We know from the New Zealand experience that First Past the Post consistently over-represented the major parties at the expense of the smaller ones. In this Canadian election, the two major parties received just over 67% of the vote between them, however won over 82% of the seats in Parliament. Even between them, the result was uneven. With more than 1% less of the vote than the Conservatives, the Liberals still managed to win 36 more seats than them.

And the result highlighted how much more difficult First Past the Post electoral systems are for smaller parties. Although just over 30% of voters supported the three smaller parties, they actually won only 18% of the seats. The Greens were undoubtedly the hardest done by – their 6.5% vote produced just 3 seats, just under one-seventh of what it would have been under proportional representation. Put another way, this result has over-represented the major parties in Parliament by around 20%, while under-representing the smaller parties by almost 75%.

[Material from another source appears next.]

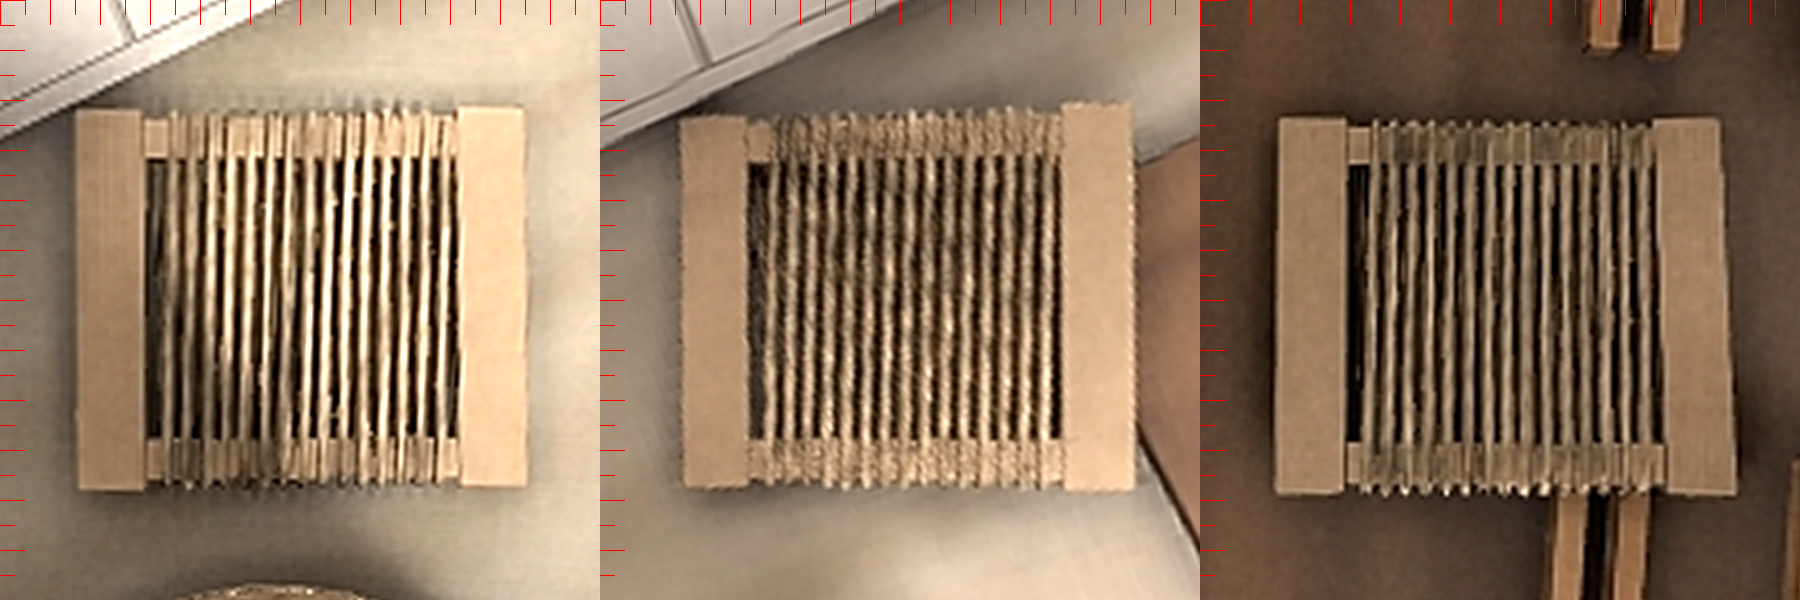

Canada undoubtedly faces a challenging period ahead. Healing the wounds of what was a very bitter election campaign, while resuscitating the shattered dreams of the last three years, following the return of second generation Trudeaumania three years ago will be mighty tasks. However, Canada is no stranger to minority federal governments. There have been fourteen in all, including three successive minority governments under both the Liberals and the Conservatives between 2004 and 2011. Notwithstanding the vagaries of its electoral system, Canada has nevertheless made minority government work over the years, by focusing on building consensus.

There are parallels here for the current situation in Wellington. On the reasonable assumption the current Mayoral result holds, the Council will have a clear majority for the left, although the Mayor is from the right. If, as early signs worryingly suggest, the left’s approach will be to simply try to use its force of numbers to win everything its way, Wellington is effectively in for three more years of stalemate. Canadian minority governments over the years have governed by focusing on what brings the country together, rather than division on too stark a set of party lines. It is a lesson that should not be lost on the Wellington City Council as it embarks upon the new triennium.